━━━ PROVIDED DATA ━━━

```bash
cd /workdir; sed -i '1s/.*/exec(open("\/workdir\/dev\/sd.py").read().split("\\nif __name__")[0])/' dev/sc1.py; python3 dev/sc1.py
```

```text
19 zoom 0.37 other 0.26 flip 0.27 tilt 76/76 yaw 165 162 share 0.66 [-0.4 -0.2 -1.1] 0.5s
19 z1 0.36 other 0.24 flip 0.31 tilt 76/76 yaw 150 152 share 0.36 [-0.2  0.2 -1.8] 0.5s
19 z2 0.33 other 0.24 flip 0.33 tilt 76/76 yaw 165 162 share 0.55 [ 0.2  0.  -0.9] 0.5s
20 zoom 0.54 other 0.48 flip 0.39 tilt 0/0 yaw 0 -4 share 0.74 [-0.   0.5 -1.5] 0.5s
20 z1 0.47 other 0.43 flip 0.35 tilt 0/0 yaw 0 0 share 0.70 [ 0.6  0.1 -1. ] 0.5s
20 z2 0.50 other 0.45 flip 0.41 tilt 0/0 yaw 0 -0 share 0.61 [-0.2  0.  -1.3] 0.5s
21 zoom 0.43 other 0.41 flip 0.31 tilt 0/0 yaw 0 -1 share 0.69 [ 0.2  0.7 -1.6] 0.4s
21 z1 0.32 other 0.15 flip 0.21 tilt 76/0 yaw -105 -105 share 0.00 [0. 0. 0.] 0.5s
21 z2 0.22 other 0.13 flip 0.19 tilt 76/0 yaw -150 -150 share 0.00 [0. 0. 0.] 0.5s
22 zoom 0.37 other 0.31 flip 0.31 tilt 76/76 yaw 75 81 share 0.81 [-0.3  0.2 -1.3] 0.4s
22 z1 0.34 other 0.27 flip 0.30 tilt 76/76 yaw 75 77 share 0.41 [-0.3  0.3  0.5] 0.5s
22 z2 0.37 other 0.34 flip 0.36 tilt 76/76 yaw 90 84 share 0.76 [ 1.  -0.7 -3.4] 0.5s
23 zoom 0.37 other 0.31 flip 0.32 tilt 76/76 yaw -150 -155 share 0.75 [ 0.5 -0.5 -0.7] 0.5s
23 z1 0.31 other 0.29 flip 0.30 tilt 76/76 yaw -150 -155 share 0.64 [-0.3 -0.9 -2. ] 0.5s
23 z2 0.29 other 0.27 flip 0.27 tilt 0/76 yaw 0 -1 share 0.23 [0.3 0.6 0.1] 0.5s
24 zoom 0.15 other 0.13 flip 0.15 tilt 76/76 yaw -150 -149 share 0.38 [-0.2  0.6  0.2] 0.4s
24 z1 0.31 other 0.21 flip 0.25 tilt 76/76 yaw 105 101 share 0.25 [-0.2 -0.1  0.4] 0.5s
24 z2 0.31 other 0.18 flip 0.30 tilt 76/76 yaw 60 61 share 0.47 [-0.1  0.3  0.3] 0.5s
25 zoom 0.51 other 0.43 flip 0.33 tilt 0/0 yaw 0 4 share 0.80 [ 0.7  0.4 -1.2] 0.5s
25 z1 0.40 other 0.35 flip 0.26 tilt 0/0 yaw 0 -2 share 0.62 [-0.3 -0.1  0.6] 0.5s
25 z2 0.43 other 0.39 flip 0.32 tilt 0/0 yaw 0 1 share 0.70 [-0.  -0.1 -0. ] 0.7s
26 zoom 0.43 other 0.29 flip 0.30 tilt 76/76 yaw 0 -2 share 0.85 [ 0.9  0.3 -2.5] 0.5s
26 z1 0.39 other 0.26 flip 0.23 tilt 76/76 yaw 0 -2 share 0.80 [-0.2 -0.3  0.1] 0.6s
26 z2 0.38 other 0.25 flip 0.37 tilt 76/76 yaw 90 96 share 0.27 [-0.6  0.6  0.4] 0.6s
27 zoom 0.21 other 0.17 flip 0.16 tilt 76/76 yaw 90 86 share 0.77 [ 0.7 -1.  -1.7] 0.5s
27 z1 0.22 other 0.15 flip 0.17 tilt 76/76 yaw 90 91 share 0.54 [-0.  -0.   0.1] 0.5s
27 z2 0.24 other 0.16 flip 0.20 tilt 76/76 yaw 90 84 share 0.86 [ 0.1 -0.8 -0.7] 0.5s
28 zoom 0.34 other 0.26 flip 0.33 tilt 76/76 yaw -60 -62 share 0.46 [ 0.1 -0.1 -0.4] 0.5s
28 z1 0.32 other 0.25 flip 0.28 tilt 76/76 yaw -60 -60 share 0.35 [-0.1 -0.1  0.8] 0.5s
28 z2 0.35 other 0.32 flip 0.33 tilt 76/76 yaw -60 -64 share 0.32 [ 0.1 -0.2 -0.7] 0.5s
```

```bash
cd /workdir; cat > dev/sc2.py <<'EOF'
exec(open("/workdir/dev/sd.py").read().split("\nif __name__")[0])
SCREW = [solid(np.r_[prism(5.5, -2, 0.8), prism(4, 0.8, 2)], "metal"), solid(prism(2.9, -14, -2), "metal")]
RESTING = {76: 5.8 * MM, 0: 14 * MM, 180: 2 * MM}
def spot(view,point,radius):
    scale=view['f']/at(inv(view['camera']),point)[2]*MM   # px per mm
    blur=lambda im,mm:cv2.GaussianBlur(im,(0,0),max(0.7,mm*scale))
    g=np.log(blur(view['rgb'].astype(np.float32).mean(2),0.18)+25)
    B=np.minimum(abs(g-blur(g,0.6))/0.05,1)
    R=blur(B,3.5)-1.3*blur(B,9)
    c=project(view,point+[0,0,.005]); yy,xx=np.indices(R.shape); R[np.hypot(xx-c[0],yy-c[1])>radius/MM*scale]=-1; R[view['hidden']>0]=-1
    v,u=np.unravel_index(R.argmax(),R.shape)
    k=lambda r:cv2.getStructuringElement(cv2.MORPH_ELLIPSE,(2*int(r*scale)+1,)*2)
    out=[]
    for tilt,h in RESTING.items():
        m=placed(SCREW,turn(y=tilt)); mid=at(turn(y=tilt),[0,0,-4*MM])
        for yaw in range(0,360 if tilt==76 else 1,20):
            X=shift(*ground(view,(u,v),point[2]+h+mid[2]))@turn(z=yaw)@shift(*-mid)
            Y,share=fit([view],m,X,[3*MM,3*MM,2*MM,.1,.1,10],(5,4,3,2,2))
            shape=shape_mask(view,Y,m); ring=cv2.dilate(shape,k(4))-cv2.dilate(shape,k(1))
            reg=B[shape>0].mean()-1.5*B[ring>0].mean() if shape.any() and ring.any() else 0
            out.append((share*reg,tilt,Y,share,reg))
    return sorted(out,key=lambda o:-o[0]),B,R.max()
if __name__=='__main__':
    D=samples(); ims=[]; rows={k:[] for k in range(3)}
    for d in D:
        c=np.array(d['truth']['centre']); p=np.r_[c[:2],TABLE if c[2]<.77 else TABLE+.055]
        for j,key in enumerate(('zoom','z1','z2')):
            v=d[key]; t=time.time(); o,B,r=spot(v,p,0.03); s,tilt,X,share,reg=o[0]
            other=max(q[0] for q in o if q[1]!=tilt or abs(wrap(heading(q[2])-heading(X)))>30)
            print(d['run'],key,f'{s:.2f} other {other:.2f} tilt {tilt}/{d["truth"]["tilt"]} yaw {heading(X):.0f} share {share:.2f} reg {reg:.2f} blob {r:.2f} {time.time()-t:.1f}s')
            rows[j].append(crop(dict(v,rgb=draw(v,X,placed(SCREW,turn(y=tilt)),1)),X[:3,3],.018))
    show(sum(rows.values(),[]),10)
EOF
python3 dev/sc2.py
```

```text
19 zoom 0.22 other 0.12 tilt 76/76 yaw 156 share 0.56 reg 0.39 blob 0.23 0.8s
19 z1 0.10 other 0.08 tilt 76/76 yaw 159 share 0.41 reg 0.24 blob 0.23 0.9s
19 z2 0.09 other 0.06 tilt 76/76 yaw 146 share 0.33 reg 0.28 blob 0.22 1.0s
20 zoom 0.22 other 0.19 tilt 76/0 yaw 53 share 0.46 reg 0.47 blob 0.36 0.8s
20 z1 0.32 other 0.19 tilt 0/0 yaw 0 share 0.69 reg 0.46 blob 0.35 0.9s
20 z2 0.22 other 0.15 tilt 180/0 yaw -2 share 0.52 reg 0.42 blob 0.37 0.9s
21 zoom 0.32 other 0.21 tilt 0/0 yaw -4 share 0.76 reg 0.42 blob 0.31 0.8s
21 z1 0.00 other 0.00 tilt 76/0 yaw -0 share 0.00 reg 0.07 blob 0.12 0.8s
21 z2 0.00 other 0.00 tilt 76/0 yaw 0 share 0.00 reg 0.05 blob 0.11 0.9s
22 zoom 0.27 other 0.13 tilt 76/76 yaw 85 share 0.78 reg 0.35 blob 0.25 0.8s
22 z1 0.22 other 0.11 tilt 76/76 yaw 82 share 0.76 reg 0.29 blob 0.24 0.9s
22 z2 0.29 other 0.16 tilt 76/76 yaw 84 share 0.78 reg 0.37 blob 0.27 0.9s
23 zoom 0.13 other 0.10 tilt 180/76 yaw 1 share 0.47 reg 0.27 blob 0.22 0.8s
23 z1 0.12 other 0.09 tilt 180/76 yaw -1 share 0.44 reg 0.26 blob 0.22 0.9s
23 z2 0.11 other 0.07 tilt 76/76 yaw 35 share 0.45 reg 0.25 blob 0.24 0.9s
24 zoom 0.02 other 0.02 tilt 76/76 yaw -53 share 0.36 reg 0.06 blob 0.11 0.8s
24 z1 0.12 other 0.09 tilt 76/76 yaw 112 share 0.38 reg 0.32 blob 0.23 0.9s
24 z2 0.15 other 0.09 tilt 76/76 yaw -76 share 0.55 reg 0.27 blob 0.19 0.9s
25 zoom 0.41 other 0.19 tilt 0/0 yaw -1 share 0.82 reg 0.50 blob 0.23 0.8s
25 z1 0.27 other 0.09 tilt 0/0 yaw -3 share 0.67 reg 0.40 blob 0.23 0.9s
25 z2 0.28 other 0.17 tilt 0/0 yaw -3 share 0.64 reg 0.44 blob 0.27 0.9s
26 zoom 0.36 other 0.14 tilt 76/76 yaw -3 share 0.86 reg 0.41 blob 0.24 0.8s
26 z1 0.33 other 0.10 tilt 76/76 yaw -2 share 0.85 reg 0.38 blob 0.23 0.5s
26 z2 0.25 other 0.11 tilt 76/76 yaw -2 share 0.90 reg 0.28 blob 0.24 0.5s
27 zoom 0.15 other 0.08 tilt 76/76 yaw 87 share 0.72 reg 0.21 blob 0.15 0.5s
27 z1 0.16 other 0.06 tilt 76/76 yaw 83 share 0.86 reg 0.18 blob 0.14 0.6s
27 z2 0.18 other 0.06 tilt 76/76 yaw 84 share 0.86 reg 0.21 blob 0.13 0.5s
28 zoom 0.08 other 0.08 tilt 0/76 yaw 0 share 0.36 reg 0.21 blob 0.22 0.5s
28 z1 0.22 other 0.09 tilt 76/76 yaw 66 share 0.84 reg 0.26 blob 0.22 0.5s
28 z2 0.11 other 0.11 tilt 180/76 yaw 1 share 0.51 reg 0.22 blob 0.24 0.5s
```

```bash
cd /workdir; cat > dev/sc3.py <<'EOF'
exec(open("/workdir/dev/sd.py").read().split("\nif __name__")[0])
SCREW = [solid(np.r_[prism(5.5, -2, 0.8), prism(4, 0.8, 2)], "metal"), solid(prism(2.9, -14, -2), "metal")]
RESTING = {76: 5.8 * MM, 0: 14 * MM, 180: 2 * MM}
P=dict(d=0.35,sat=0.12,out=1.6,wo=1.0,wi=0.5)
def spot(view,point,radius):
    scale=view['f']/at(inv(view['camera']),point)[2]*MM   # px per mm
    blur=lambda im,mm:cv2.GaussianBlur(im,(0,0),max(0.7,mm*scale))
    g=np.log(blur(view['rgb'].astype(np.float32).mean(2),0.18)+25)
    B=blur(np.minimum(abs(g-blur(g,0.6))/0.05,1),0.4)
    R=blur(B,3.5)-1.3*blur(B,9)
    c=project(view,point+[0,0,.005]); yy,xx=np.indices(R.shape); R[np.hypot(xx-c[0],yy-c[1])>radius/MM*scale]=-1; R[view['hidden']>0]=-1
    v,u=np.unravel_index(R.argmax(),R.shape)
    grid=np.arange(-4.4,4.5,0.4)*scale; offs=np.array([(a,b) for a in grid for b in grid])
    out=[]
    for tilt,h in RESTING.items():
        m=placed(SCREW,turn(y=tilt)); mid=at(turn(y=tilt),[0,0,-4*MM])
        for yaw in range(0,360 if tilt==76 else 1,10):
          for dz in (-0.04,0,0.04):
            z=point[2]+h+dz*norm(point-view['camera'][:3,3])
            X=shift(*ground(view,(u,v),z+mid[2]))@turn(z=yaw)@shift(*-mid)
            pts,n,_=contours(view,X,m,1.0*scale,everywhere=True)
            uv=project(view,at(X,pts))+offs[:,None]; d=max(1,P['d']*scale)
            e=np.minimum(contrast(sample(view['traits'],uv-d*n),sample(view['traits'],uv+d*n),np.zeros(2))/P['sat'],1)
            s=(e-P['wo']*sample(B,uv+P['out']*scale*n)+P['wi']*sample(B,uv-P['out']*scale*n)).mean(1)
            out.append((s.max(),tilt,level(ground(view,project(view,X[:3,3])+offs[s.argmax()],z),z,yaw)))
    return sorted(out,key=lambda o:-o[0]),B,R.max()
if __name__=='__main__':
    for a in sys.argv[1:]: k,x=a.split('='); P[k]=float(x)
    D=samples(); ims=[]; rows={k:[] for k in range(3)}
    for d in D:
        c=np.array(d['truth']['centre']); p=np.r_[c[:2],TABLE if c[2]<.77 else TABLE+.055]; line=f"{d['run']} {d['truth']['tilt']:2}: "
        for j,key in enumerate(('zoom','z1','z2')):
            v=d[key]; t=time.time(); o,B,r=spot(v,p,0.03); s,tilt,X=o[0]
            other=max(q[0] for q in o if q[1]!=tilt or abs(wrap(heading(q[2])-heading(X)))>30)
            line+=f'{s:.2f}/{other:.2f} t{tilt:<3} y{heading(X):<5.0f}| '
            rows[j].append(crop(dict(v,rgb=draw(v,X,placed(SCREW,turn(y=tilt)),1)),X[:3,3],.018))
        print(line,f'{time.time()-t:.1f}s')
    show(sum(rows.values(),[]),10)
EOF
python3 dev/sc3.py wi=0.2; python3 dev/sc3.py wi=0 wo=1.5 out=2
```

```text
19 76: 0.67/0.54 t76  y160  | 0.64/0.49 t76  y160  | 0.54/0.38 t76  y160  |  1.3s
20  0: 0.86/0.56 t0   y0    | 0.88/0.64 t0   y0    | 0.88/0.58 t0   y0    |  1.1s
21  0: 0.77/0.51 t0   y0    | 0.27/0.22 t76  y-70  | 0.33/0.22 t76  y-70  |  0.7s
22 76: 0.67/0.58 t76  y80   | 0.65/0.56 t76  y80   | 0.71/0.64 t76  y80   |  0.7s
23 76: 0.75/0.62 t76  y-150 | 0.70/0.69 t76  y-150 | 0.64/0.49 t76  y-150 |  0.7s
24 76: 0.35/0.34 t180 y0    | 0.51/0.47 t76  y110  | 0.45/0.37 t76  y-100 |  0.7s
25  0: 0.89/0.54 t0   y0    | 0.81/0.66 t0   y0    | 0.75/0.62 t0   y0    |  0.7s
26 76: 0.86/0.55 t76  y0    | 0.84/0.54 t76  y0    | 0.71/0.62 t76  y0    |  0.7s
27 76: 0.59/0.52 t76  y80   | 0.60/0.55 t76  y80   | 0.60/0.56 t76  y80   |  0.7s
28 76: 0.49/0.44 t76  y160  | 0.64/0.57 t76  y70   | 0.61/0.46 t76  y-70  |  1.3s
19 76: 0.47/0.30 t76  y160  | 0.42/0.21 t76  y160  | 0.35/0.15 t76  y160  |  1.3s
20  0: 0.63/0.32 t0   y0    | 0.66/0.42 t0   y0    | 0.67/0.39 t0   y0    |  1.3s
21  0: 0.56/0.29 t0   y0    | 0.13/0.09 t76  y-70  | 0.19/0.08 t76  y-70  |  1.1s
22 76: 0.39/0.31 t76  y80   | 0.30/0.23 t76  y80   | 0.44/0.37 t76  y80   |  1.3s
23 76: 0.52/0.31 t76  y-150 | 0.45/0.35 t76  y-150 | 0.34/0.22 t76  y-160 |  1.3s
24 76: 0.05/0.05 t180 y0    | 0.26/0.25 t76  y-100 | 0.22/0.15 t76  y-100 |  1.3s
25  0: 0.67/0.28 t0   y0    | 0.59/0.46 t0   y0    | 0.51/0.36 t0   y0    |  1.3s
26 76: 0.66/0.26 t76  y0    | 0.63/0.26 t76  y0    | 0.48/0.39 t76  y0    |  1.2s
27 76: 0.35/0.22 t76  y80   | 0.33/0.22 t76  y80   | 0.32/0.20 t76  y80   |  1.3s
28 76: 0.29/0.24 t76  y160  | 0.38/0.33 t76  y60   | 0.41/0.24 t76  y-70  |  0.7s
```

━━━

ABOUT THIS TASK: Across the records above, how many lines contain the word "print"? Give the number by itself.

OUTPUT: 2